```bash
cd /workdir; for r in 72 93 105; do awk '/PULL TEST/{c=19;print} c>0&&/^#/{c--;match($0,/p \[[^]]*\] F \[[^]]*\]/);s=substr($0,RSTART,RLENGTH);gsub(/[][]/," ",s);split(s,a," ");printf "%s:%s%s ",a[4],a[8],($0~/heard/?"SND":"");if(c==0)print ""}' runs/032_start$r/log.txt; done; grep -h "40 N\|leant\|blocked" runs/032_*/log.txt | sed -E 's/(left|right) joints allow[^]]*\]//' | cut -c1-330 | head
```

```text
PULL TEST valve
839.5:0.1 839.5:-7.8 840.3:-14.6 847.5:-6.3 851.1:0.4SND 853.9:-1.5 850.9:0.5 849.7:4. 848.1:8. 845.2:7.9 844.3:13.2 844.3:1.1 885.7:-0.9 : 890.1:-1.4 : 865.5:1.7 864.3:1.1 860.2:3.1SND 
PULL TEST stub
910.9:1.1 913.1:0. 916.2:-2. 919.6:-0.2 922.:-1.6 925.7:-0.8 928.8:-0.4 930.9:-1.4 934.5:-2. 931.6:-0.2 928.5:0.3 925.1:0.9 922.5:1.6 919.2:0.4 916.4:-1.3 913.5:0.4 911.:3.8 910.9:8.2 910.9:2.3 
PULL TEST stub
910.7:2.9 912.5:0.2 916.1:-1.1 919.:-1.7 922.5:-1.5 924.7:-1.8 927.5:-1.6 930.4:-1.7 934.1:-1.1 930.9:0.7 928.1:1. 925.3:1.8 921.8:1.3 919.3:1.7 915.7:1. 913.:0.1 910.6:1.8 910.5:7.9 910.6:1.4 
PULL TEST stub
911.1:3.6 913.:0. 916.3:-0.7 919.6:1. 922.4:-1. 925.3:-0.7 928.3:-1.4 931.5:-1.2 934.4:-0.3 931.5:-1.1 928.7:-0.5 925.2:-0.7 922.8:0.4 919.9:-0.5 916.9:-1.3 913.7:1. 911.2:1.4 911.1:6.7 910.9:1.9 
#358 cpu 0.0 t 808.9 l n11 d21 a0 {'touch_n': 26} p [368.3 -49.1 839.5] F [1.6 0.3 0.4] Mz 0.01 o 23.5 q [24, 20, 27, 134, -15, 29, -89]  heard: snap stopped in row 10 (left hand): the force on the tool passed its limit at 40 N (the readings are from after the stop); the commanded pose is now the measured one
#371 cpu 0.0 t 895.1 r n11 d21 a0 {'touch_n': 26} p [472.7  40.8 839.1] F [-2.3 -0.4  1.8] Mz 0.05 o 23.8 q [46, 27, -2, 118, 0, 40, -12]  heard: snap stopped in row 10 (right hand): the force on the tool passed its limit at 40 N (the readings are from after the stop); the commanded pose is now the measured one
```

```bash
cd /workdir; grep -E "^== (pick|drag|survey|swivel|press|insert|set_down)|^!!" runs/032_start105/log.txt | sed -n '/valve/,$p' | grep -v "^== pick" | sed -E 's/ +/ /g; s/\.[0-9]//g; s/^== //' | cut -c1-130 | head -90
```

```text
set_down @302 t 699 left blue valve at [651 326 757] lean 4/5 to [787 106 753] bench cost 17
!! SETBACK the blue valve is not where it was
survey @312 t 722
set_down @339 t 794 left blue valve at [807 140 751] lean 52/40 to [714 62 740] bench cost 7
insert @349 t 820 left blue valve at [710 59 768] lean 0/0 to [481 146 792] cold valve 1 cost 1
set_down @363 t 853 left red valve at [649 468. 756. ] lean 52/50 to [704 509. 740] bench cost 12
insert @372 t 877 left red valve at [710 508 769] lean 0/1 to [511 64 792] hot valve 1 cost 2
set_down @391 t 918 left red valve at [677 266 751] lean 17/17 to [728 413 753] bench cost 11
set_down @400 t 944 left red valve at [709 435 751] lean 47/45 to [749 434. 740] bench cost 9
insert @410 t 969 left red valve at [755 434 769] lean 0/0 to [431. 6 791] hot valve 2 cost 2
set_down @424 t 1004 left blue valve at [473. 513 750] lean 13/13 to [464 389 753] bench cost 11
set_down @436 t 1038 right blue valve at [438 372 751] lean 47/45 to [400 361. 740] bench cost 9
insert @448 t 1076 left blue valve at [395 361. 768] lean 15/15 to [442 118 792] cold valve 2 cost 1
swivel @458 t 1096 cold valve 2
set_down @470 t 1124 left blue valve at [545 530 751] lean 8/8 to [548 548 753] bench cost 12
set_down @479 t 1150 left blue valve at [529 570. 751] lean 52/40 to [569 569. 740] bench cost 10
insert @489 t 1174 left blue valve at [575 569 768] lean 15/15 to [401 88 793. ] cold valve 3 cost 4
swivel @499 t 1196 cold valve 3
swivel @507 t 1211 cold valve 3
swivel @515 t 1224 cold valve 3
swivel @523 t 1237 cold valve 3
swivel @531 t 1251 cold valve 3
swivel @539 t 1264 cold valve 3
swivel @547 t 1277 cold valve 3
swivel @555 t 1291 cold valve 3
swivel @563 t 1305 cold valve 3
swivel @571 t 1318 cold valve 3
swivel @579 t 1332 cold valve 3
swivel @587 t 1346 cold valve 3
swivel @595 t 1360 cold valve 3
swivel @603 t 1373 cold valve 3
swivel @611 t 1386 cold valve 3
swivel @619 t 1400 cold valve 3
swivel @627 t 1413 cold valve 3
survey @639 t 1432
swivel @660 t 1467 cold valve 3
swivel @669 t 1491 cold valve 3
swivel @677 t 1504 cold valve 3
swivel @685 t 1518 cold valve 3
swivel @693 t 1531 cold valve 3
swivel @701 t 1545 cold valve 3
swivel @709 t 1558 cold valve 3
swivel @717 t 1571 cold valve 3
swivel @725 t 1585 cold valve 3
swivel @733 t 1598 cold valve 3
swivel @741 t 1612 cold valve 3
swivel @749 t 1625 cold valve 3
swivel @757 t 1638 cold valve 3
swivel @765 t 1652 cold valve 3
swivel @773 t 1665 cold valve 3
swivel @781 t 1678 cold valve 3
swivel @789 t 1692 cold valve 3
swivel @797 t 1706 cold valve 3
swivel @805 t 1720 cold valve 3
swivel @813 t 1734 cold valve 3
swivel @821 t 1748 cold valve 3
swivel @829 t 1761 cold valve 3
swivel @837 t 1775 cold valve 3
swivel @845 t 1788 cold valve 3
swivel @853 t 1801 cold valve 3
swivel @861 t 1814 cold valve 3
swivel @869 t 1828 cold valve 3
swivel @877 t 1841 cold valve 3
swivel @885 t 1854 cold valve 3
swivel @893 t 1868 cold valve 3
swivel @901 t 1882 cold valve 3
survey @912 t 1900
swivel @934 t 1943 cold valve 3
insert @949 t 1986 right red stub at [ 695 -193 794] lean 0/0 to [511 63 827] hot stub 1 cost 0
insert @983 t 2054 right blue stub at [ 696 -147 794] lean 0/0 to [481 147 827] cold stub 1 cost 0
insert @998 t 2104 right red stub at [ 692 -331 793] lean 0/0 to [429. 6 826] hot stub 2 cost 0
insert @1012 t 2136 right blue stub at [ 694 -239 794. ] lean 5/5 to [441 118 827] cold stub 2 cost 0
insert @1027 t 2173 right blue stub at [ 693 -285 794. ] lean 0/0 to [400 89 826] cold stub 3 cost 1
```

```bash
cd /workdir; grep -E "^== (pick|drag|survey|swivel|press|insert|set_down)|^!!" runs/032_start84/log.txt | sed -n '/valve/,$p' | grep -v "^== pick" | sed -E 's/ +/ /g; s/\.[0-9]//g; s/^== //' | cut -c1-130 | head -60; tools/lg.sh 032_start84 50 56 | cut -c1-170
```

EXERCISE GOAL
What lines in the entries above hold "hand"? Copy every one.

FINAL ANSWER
#358 cpu 0.0 t 808.9 l n11 d21 a0 {'touch_n': 26} p [368.3 -49.1 839.5] F [1.6 0.3 0.4] Mz 0.01 o 23.5 q [24, 20, 27, 134, -15, 29, -89]  heard: snap stopped in row 10 (left hand): the force on the tool passed its limit at 40 N (the readings are from after the stop); the commanded pose is now the measured one
#371 cpu 0.0 t 895.1 r n11 d21 a0 {'touch_n': 26} p [472.7  40.8 839.1] F [-2.3 -0.4  1.8] Mz 0.05 o 23.8 q [46, 27, -2, 118, 0, 40, -12]  heard: snap stopped in row 10 (right hand): the force on the tool passed its limit at 40 N (the readings are from after the stop); the commanded pose is now the measured one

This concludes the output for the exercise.